Most people don't mean what they say. That's why they don't feel compelling. And it's so sickening to us, that we flee to the media, actors, politicians, who seem to say things, say things they mean. The ultimate irony is that ofc they do, they are performing. They dont mean it either.

So I guess, realize it's all performance. And try to mean what you say.

sublinear•2d ago
Not trying to be dismissive, but this is so pretentious that I question whether the smartphone or social media were ever really the problem.

It sounds more like this person was/is captured by the zeitgeist which, unfortunately for them, requires a metric shit ton of performative politics and pseudophilosophy. This is not what makes a person.
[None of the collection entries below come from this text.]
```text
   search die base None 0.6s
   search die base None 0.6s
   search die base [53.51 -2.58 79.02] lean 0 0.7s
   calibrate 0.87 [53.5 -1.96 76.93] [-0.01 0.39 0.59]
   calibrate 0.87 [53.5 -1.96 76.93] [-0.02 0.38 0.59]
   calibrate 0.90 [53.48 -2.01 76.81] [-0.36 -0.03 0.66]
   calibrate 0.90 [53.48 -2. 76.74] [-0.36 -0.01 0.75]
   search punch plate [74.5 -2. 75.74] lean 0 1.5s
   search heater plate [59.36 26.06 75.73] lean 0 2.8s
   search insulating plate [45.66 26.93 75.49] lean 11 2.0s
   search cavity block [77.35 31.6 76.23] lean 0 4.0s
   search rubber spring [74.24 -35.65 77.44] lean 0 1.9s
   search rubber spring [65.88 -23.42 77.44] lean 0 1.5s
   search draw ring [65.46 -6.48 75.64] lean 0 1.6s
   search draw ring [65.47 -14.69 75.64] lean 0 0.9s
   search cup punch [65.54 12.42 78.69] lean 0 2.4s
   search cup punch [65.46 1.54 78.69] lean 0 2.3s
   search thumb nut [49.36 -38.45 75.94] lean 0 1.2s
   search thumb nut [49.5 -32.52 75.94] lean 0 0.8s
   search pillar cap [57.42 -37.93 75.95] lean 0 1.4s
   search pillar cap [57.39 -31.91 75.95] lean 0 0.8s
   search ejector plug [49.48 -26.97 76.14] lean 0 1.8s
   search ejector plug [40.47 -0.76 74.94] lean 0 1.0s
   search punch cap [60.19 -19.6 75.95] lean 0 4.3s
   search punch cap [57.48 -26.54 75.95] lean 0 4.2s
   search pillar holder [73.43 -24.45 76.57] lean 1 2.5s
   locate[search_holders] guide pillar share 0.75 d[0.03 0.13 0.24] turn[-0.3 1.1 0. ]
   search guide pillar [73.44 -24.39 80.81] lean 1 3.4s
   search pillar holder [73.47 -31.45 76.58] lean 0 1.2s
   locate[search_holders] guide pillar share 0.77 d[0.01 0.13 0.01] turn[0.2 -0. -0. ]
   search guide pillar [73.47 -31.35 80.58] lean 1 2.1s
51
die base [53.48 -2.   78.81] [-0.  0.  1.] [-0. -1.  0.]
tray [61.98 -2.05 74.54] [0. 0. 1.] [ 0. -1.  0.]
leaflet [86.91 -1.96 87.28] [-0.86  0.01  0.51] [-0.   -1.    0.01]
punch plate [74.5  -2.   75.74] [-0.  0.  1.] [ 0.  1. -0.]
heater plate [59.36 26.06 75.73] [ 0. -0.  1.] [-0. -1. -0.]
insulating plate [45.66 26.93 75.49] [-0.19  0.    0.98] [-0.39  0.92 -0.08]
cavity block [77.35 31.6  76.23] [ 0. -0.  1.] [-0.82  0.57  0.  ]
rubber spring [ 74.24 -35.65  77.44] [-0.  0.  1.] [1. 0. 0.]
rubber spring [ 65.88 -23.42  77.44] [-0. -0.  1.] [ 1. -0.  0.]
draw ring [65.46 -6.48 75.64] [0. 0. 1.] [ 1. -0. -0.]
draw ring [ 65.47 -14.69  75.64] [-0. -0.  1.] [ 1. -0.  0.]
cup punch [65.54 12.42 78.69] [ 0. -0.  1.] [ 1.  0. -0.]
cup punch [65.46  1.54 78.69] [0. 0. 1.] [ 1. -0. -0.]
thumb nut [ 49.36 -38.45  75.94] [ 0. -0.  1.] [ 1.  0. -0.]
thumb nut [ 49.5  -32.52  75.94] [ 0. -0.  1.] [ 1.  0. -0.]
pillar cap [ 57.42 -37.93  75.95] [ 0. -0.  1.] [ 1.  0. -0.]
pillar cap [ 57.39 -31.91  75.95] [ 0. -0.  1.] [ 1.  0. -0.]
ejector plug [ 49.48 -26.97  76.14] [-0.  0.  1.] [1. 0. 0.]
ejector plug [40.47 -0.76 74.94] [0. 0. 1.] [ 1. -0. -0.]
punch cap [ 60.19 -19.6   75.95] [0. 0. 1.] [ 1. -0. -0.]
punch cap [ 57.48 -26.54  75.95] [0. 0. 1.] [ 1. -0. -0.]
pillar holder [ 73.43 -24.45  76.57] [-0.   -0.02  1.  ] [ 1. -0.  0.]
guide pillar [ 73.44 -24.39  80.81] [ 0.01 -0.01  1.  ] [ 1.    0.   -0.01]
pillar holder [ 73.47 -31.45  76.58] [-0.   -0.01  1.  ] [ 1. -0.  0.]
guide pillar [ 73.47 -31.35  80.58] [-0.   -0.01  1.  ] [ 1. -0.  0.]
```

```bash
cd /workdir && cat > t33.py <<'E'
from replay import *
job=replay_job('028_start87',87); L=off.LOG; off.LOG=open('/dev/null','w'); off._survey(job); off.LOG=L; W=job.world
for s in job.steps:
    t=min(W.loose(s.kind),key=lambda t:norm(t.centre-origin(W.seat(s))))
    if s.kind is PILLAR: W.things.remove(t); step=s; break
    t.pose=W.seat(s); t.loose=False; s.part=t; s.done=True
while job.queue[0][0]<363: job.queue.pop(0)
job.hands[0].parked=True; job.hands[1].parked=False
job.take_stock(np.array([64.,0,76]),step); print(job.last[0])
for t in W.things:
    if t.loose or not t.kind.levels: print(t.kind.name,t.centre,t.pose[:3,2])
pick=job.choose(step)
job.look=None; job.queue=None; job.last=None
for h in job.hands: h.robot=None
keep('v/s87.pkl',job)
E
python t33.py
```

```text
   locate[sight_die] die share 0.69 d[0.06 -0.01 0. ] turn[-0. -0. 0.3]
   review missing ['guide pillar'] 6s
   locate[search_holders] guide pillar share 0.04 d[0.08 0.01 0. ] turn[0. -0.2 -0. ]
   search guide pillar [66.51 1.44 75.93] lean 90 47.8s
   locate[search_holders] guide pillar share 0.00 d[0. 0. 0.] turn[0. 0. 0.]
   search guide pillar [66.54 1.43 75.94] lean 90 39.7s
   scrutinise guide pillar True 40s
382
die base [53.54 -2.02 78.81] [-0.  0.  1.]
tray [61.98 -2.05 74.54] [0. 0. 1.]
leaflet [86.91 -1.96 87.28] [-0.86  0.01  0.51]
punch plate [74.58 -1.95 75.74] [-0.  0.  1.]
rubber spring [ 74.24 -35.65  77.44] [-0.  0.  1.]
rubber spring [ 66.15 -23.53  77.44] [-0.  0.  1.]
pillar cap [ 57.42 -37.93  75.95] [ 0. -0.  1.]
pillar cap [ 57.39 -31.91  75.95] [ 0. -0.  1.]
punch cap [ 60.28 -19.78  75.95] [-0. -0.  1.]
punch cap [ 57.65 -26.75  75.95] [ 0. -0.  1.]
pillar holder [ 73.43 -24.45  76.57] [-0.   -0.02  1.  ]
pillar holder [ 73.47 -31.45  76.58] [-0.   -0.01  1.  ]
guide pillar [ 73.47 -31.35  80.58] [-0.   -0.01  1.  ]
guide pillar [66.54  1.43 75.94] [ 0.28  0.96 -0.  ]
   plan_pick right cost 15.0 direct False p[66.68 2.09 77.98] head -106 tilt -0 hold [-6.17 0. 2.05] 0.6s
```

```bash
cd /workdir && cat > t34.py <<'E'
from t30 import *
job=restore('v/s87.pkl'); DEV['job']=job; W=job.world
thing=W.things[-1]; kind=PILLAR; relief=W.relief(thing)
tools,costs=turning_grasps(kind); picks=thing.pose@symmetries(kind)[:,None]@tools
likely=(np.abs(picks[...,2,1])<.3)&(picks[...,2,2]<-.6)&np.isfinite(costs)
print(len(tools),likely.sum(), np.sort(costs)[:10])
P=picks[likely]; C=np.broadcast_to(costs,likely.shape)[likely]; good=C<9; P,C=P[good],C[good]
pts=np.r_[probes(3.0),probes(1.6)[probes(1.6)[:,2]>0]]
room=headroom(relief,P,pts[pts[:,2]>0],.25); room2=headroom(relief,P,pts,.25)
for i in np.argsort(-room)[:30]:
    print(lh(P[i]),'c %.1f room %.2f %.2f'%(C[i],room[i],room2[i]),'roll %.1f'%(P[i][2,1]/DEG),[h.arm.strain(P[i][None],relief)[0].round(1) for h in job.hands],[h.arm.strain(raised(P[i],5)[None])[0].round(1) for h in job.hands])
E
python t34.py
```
It takes a lifetime of experience and there's no rush.

solumunus•2d ago
Great comment.
thefz•2d ago
> I don't believe this is a problem unique to smartphones.

Yes, a smartphone with no social media pplication installed is as much dumb as a classic flip phone. The object itself is not the problem here.

I am not a big social media user so I use mine mostly to check in with family and friends, listen to music, mapping, and tracking sports. On the rare occasions I use Instagram I just follow some athletes and share a couple of memes with friends, then after 10 minutes I am nauseated by it.

mglvsky•2d ago
> If they give that up, they are pushed into insecure positions where they cannot be replaced by AI and machines

Is there typo? Great passage anyway, but I think the virality still isn't only venue to "enough money" for poor. For "shitload of ton of money" amount - perhaps

jdw64•2d ago
Since I'm not a native English speaker, please bear with me a little. Thank you. I do agree with you to some extent, but it's true that decent jobs are gradually decreasing worldwide.